Bleed
“Okay,” I cave. “You can stay. But I’m padlocking the door so you can’t leave my room unless it’s through the window, and you can’t make any noise, and you can’t use any of my stuff. Got it?”
She nods.
I’ve let her stay here before when I’ve gone out; with the door locked, she’s safe. It’s not like anyone here notices anyway. Plus, I feel bad sending her home—somehow, her house seems even more screwed up than mine.
Sadie takes her Game Boy out of her skirt pocket and camps out on the beanbag chair in the corner.
“You still have that old thing?” I ask her.
Sadie shrugs, whining something about how it was her sister’s, how her mother won’t buy her any of the new game stuff. Meanwhile, I grab my lunch box and count up all the pins, all my cuts. Eleven of them.
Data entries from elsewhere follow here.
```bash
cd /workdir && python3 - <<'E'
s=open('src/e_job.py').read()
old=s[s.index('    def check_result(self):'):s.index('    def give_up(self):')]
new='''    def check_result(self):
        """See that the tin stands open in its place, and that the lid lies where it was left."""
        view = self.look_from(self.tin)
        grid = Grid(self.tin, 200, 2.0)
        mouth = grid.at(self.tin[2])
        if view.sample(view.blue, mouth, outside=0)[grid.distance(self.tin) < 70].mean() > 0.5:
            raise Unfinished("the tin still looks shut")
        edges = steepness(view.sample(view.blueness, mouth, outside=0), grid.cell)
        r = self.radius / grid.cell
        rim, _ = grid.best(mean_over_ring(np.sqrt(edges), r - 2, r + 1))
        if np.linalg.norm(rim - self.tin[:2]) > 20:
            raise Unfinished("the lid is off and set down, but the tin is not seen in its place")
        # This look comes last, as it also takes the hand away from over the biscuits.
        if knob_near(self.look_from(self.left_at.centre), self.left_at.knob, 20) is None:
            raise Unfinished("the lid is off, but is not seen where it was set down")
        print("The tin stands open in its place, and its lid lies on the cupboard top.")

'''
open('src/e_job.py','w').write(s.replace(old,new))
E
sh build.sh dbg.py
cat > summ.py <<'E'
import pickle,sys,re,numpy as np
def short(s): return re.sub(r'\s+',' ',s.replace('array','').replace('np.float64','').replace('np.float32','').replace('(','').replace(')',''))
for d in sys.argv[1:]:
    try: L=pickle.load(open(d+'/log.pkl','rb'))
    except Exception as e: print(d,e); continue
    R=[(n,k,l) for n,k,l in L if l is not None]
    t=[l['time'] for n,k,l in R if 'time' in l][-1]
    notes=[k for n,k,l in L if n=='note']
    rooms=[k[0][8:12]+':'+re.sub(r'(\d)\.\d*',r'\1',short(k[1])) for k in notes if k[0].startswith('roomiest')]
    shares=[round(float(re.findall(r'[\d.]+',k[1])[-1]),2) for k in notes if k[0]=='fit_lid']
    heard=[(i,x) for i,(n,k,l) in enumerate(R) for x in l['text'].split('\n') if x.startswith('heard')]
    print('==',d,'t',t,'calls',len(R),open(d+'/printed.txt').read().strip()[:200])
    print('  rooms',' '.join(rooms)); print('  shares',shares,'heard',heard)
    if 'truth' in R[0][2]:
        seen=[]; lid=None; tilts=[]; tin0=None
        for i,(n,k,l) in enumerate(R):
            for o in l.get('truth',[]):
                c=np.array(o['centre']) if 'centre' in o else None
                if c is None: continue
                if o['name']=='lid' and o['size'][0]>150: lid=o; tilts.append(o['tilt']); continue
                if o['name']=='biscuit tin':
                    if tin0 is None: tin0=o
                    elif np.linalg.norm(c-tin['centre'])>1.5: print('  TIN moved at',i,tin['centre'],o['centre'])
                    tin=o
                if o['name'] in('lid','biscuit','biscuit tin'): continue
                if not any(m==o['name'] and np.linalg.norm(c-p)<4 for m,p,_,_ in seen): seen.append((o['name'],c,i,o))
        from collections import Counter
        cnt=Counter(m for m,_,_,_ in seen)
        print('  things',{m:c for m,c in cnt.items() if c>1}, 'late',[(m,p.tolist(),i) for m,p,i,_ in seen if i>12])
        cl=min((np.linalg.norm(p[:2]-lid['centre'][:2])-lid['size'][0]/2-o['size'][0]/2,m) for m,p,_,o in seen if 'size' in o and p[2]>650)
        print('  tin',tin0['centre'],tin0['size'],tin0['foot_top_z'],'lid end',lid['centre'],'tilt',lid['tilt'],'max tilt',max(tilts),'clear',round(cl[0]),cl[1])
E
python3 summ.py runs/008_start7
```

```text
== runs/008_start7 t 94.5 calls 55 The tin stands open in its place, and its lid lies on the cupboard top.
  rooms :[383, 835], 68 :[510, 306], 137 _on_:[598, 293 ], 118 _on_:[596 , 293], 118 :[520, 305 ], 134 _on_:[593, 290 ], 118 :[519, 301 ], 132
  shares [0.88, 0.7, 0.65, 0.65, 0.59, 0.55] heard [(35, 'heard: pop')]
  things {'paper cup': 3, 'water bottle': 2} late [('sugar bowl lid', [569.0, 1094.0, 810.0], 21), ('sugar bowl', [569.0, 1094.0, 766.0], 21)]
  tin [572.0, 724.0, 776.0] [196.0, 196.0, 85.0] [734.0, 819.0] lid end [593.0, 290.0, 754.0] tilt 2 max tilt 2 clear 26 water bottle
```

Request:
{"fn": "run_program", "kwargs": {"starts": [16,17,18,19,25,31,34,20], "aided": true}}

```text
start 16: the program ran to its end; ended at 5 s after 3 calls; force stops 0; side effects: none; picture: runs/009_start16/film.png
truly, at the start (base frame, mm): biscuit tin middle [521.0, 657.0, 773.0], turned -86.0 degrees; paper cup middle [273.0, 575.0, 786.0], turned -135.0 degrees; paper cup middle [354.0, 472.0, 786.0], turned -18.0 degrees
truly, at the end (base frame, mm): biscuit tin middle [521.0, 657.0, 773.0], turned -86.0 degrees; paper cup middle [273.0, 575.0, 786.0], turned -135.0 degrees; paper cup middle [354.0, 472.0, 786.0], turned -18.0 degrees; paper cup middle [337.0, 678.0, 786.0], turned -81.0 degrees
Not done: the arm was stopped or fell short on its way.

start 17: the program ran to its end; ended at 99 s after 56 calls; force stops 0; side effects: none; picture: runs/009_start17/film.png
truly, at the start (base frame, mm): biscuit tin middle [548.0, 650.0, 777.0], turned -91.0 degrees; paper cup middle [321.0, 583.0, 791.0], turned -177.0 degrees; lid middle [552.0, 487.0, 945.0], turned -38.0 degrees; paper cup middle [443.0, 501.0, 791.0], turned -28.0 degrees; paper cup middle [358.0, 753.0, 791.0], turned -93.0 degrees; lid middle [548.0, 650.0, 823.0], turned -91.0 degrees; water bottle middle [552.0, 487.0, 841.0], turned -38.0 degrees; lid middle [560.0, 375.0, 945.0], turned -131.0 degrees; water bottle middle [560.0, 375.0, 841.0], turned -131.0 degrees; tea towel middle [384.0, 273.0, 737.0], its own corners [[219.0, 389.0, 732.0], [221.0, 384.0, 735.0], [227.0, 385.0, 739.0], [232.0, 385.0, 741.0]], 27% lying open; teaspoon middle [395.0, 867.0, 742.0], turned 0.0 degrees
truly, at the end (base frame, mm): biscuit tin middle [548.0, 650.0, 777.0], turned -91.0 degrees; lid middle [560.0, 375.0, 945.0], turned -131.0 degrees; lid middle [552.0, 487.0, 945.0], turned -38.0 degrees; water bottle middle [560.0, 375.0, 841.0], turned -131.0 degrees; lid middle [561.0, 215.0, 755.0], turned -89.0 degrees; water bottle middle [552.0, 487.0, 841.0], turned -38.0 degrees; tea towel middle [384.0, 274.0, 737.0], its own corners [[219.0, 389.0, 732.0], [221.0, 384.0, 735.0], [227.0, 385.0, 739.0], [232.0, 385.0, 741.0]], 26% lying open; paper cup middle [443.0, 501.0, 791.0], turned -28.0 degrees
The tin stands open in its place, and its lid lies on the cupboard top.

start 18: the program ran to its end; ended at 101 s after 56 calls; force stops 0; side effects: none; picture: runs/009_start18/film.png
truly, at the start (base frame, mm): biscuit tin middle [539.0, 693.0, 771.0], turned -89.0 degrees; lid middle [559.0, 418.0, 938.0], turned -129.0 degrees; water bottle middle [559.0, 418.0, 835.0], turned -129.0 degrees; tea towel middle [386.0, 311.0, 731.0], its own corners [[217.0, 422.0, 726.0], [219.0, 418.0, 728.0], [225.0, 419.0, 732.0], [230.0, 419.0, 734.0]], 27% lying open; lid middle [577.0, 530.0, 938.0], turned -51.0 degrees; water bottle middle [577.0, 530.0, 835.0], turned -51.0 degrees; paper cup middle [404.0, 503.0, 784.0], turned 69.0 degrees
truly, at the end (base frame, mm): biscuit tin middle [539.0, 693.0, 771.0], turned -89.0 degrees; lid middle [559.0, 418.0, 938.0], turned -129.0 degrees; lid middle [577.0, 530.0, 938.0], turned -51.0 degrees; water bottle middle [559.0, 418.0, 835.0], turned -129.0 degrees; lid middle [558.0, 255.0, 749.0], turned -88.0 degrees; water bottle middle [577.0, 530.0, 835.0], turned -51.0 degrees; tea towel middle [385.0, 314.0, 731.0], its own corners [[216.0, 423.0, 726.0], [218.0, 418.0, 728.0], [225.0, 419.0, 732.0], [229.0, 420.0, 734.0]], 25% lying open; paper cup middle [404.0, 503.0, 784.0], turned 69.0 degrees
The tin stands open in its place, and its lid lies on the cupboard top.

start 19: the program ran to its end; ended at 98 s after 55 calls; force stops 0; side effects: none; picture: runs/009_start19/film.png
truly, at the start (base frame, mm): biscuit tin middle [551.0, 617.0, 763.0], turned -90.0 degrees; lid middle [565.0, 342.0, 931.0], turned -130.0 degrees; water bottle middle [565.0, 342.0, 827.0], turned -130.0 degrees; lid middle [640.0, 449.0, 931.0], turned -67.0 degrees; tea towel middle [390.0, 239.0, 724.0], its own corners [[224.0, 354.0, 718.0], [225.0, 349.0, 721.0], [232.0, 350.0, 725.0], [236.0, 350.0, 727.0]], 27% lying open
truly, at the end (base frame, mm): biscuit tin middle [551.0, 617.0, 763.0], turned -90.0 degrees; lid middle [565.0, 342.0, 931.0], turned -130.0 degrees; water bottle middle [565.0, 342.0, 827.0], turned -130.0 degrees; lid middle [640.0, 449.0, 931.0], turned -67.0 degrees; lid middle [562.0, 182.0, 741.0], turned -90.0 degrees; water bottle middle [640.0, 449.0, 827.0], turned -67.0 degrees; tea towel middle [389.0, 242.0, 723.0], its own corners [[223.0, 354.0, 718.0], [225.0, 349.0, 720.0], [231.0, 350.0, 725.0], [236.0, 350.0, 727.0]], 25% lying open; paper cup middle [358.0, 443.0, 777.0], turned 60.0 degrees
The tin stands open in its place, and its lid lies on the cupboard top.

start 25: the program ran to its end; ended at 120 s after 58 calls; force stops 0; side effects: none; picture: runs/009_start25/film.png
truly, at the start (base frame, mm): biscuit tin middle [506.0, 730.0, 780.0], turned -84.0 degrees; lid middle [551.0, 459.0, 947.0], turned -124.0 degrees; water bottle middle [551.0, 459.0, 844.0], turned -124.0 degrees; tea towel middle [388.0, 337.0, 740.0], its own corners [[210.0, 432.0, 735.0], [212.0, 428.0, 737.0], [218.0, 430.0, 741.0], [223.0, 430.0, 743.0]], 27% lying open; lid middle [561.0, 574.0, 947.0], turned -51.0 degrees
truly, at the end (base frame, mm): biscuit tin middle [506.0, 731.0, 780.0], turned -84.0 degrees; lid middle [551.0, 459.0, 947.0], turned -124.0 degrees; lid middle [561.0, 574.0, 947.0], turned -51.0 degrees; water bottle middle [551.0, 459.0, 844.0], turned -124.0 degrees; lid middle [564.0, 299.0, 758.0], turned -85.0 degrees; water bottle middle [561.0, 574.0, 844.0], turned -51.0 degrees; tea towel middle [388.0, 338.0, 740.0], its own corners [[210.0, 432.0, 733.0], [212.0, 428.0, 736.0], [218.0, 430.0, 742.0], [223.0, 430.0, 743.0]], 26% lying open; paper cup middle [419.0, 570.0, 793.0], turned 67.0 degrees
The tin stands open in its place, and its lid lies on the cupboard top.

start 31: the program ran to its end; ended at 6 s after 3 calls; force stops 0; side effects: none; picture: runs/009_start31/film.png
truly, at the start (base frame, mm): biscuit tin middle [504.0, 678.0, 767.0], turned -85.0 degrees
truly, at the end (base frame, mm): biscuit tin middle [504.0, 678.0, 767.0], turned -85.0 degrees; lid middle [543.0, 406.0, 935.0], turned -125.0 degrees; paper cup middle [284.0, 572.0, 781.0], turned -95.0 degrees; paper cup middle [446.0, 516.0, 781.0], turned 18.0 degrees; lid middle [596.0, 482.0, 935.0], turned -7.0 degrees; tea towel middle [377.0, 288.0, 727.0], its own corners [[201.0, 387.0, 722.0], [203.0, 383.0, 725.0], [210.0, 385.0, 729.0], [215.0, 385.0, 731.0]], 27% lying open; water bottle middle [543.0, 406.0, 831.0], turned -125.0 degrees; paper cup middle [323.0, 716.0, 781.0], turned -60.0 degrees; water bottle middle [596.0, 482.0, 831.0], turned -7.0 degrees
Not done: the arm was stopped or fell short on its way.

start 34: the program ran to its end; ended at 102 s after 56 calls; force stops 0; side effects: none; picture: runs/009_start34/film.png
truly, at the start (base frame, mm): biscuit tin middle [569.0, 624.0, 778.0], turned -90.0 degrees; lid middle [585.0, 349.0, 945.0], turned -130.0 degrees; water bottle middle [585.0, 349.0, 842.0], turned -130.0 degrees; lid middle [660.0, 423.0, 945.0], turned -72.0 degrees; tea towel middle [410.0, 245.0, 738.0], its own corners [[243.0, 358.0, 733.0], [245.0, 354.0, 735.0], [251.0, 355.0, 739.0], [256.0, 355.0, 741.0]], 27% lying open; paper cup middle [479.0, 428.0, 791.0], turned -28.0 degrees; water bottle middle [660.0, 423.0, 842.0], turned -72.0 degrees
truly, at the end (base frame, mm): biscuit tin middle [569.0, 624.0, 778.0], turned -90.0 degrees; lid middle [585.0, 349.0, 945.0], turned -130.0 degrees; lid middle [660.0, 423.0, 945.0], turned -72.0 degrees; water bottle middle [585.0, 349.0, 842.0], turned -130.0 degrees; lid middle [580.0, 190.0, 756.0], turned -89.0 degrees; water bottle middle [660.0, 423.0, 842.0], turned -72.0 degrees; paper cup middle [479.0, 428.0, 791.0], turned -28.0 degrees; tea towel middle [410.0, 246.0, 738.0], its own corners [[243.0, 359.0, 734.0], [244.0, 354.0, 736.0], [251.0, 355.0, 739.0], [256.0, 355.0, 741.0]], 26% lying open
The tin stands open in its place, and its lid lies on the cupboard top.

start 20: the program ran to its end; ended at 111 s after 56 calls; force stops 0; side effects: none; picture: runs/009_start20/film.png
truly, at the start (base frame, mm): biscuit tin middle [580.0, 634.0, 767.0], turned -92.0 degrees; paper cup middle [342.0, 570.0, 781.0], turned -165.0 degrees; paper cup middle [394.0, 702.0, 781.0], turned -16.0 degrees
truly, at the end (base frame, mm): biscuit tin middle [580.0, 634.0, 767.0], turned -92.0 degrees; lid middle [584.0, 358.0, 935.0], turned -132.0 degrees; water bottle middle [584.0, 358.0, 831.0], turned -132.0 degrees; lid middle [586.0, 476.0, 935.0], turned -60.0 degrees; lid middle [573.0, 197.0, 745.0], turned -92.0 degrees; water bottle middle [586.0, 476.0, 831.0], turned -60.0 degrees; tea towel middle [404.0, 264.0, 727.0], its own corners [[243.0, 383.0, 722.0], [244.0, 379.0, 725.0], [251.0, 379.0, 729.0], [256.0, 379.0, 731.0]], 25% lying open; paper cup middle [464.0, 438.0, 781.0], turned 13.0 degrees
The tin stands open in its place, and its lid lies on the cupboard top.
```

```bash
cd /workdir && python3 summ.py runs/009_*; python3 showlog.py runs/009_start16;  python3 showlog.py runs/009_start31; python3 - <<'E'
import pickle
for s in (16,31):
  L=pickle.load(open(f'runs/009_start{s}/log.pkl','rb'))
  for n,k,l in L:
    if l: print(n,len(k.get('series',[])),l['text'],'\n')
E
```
Not bad, even if a couple were done by the same person twice.
I’ve written all of my friends’ names on tags, even names of people I don’t hang around with that much. Slowly, each of these tags gets attached to a pin, like Kelly’s. She finally cut me after I lied and said that Derik LaPointe was spreading rumors about her—that she was a slut, and a bad one at that. Personally, I don’t know why she even cares what he thinks. Who’d want to date someone their mother fixed them up with anyway? Still, she cut me in exchange for the information—for some bogus stories that I made up. I guess everybody has a price.
I wonder where I’ll have Nicole cut me. All last night and most of this morning I’ve psyched myself up, thinking how today she’ll finally do it. I guess listening to my mother’s Tony Robbins tapes is making me believe I can have whatever I want. Like everyone else, one of these days Nicole has to give, and when she finally does, I hope it’s a cut to my inner thigh, or my belly, or someplace like that. Though it seems easier for people to do it on my arm, like that makes a difference, like my arm is separate from the rest of me.
It’s a little after one o’clock. I wonder where Nicole is. It’s kind of weird to be going out, just the two of us. Usually it’s always Kelly jammed in the middle of us, the filling between two pieces of bread. Except when I really need her, that is. Nicole is just one of those people who likes to help others out, who likes to try and solve everybody’s problems, including mine.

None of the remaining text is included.